Порой Артем, большой, живописно небрежный, с двинутой на затылок фуражкой, заражаясь певучим весельем жолмерки, заводил песню, когда приходилось идти рядом с ней, и тогда она разливалась звонким подголоском на весь луг… Вилял-извивался ее голос, уходил вдаль до лиловой горы, стлался звонким ливнем над рекой. И как ни спешна была работа, а останавливались на минутку косари, вслушивались в ликующий избыток сил и веселья, в серебристые фиоритуры подголоска на темном фоне низкого голоса Артема. Улыбались.

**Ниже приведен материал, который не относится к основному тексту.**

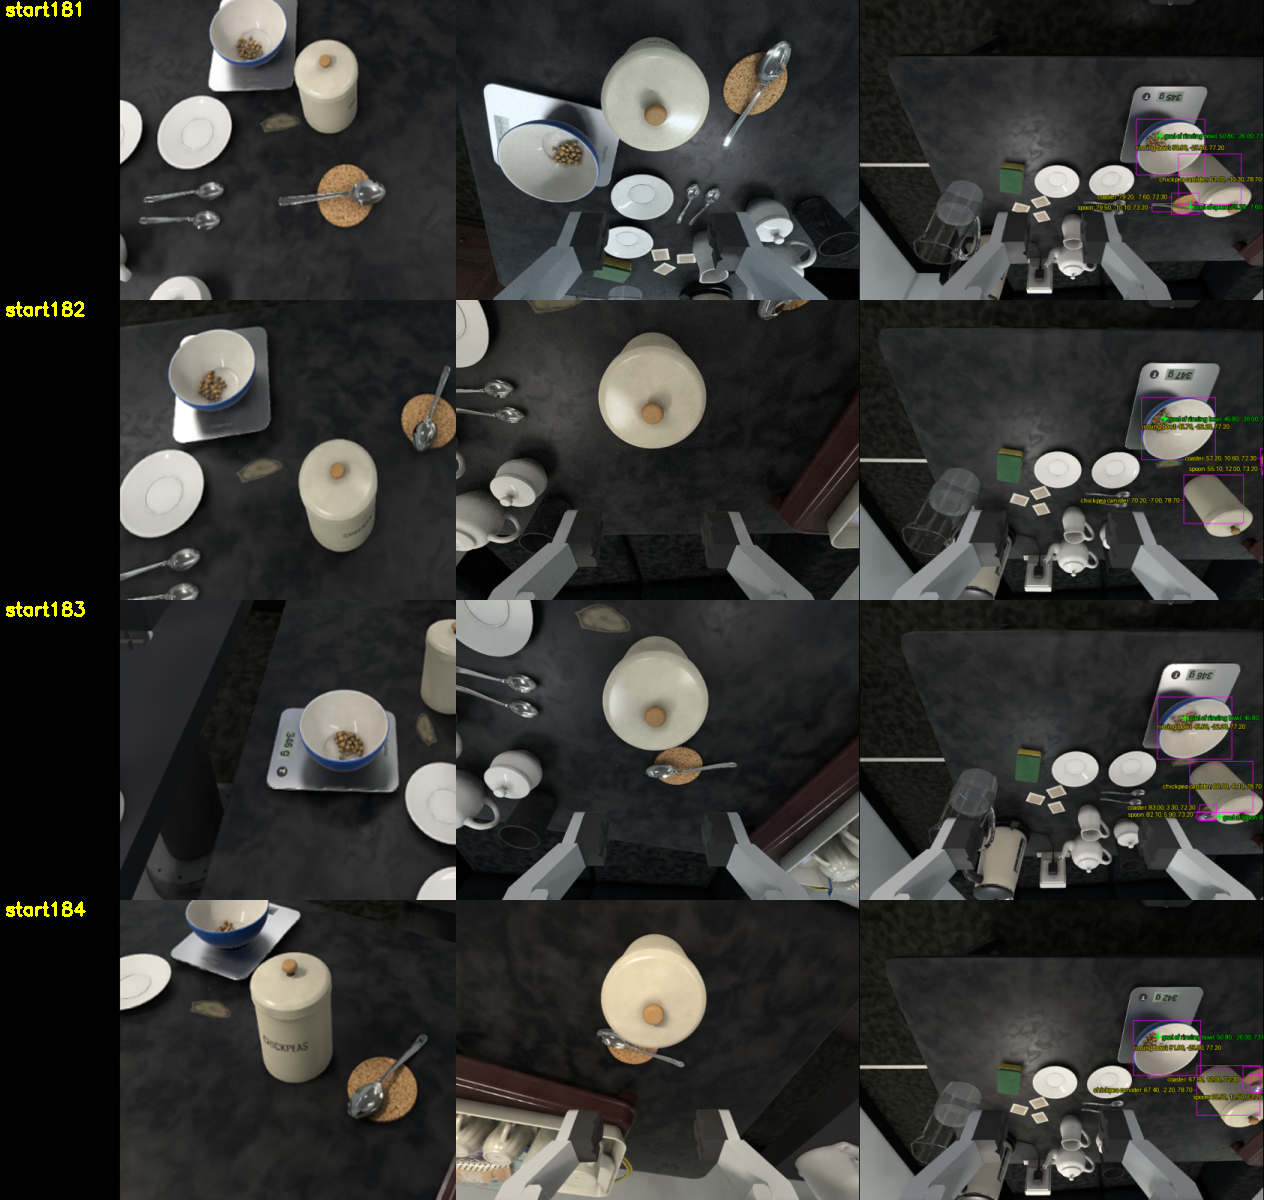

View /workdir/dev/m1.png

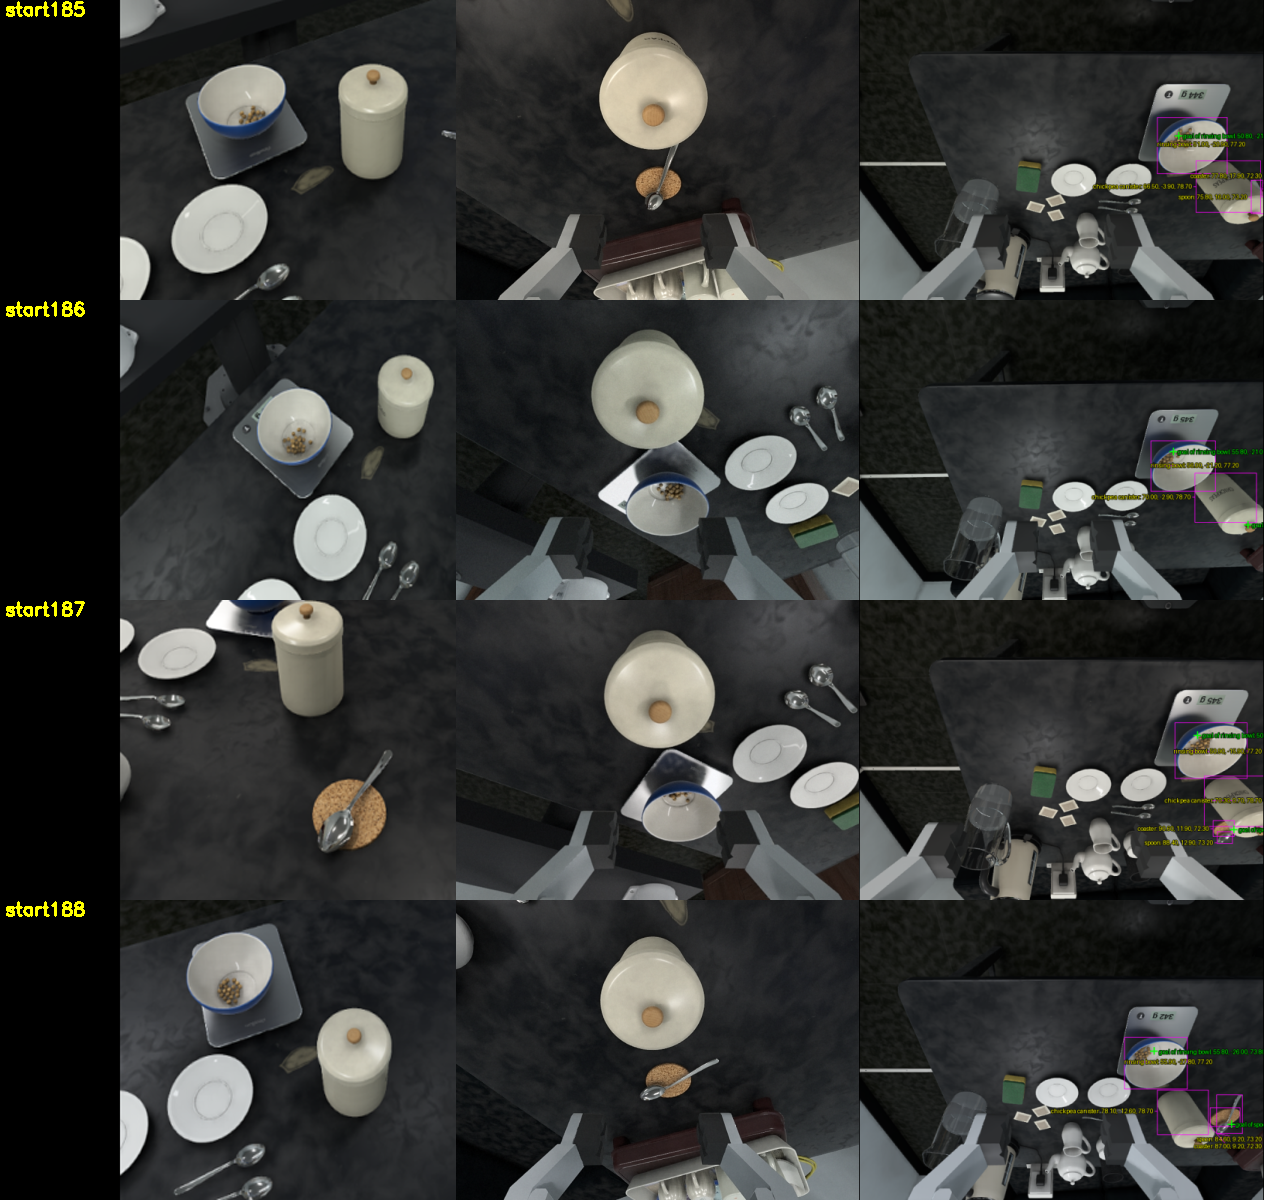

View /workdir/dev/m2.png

Иронически качали головами, но ласково.
— Канарейка! — говорил, ухмыляясь, Пантелевич.
— Гладкая… идол! — прибавлял свекор: — погоди, муж со службы плеть принесет — она сбавит тебе жиру-то…
— Я свово дружка бранила — Зачем рано ходишь, —говорила песня нежно-ласковыми, кудрявыми переливами: —
Ходи, милый, попозднее, Чтобы люди не видали, Чтобы люди не видали, соседи не знали…И звучала в напеве грусть и милая удаль разгула, подкупающее увлечение, светлый смех и темная радость жизни…
Где-то далеко стучит молоток по отбою — монотонно, мерно, торопливой рысью бежит мягкий, деловой, бойкий звук. Догоняя его, звонко шипит лопатка — лижет косу. Изредка плеснет перепел. Широко и далеко, от реки до самого горизонта, звенят, хохочут, кувыкают, чочокают лягушки. За рекой торопливым свистом звенят кулички и звонко ржет молодой жеребчик.
Обрывается песня, звенят косы. Слышен далекий, смягченный расстоянием говор многих голосов. Тонким стеклянным звоном, обгоняясь, свистят по песку кулички: — ви… и… фить-фить-фить…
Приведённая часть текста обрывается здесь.